Ибо пейзажи туманов есть альтер эго душ, в которых эти туманы воплощаются. Человеческие существа, отделяющие того, кто смотрит, от того, что он видит, и творца от творения, не способны понять эту игру зеркал. Эльфы воспринимают свои земли не как кусочек мира, где они обитают, а как динамичные силы, в которые вливается их собственная энергия, в то время как чай позволяет воспринять это великое жизненное слияние внутренним слухом и зрением – поэтому они видят не просто пейзажи, но в каждой долине, в каждом дереве и в каждом саде открывают проявление космоса во всей его полноте, взаимосвязанную необъятность, до бесконечности отраженную туманами. Потому их народ по природе своей миролюбив, ведь целое и помыслить не может бороться с целым; точно так же эльфы были бы изумлены самой возможностью рассказывать истории, как это делаю я: в подобных рассказах они бы увидели лишь куски, произвольно вырванные из нерасторжимости жизни.

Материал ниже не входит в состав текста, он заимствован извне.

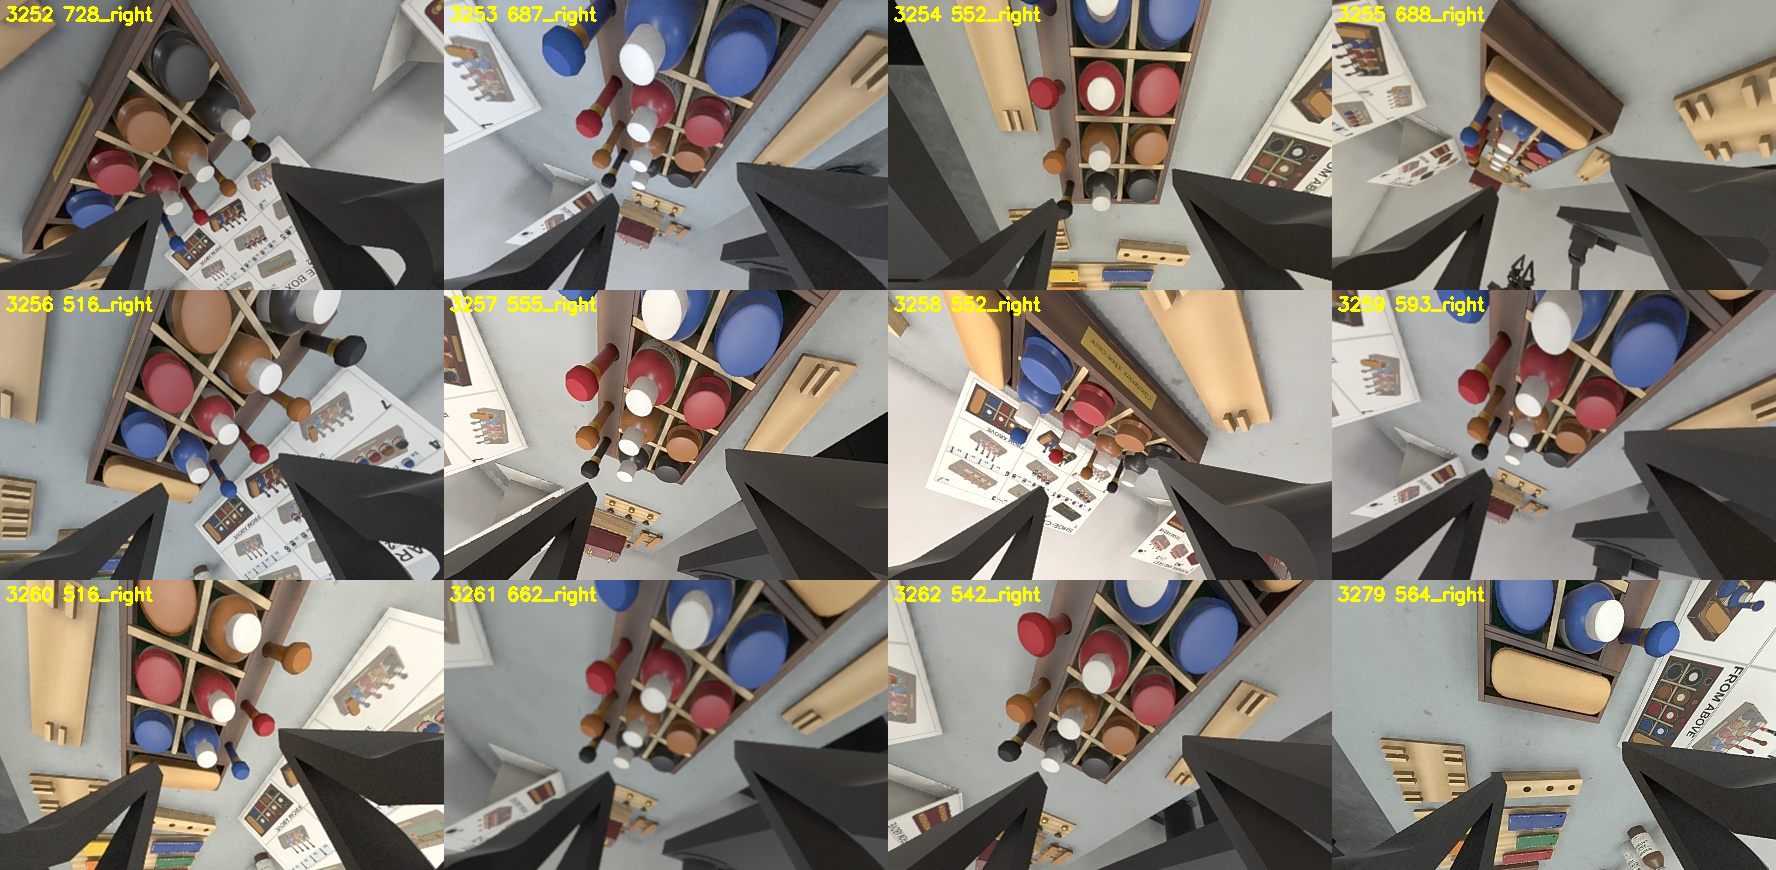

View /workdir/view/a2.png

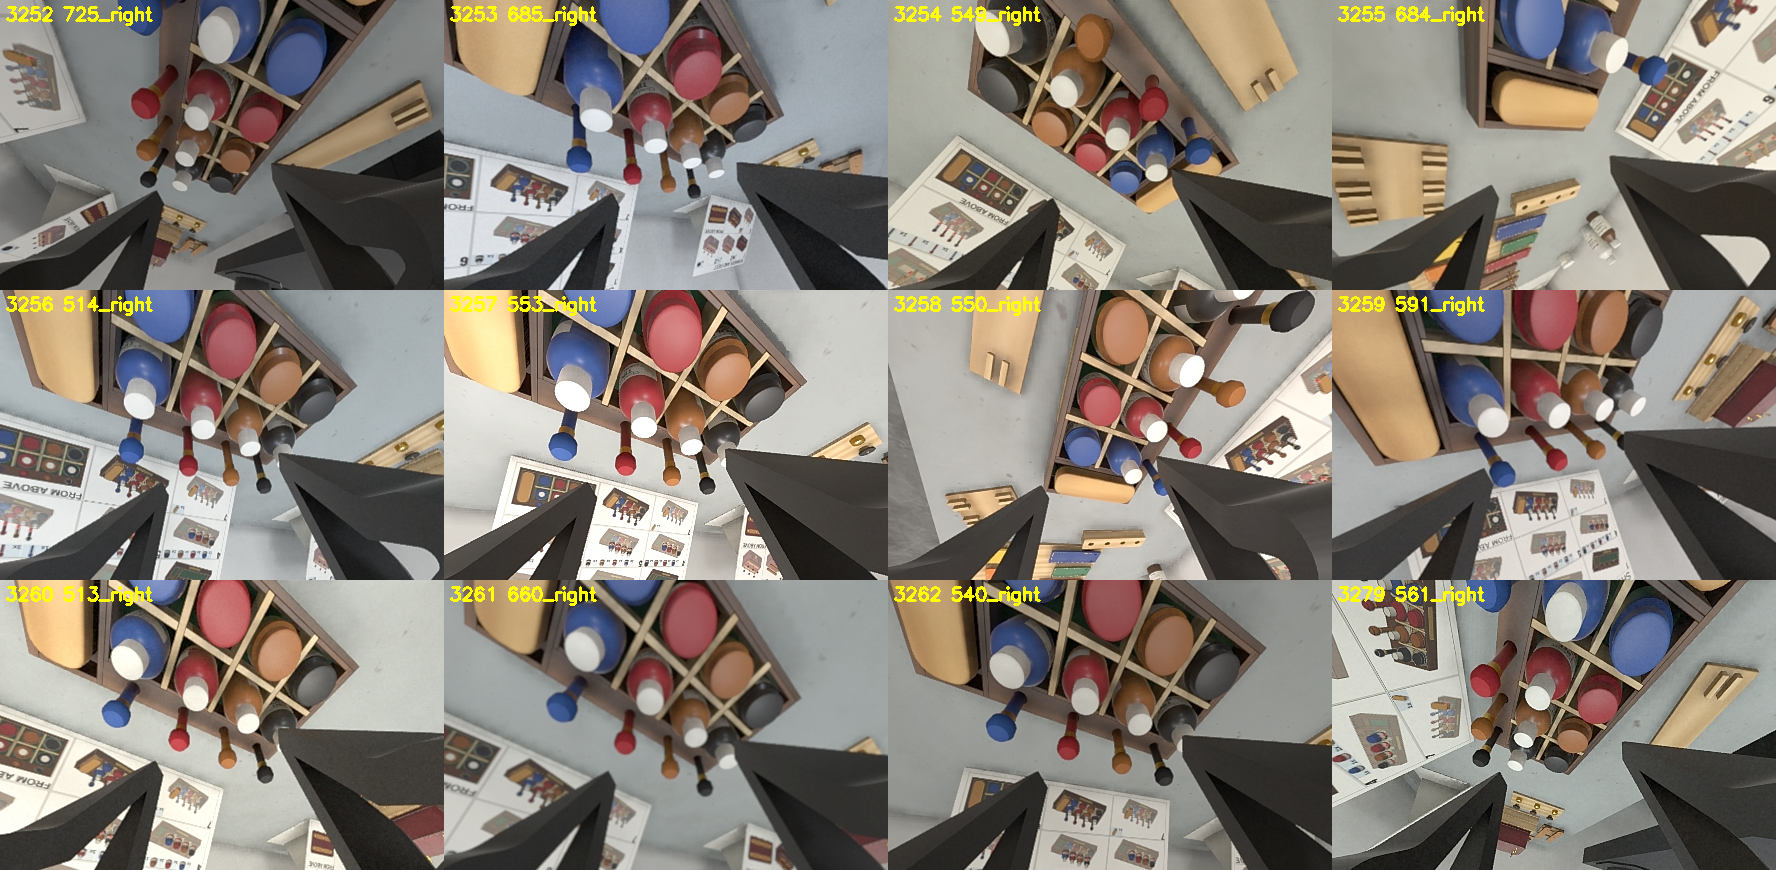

Вместо этого их дни протекали мирно: они пили чай, пробуждавший осознание всеобщего единства, трудились, дабы способствовать доброму порядку в сообществе, а потом, когда чай был выпит, а долг исполнен, пестовали свои сады, сочиняли и читали стихи, пели, упражнялись в гончарном деле или каллиграфии или в любом другом занятии, которое люди так ценят в качестве изысканного времяпрепровождения, а эльфы воспринимают как естественное продолжение гармонии мира, как приливы и отливы действий, включенных в движение туманов, тем самым обретающих свою плоть. Та часть Петруса, которая оставалась добропорядочным эльфом, пребывала от всего этого в восторге, но он все равно чувствовал, что ему чего-то не хватает, и библиотека дала этому объяснение.


Однажды, когда в присутствии интенданта он удивился тому, что книги и свитки парят в воздухе, она пояснила:

– Эти тексты и рисунки несут в себе сновидения туманов.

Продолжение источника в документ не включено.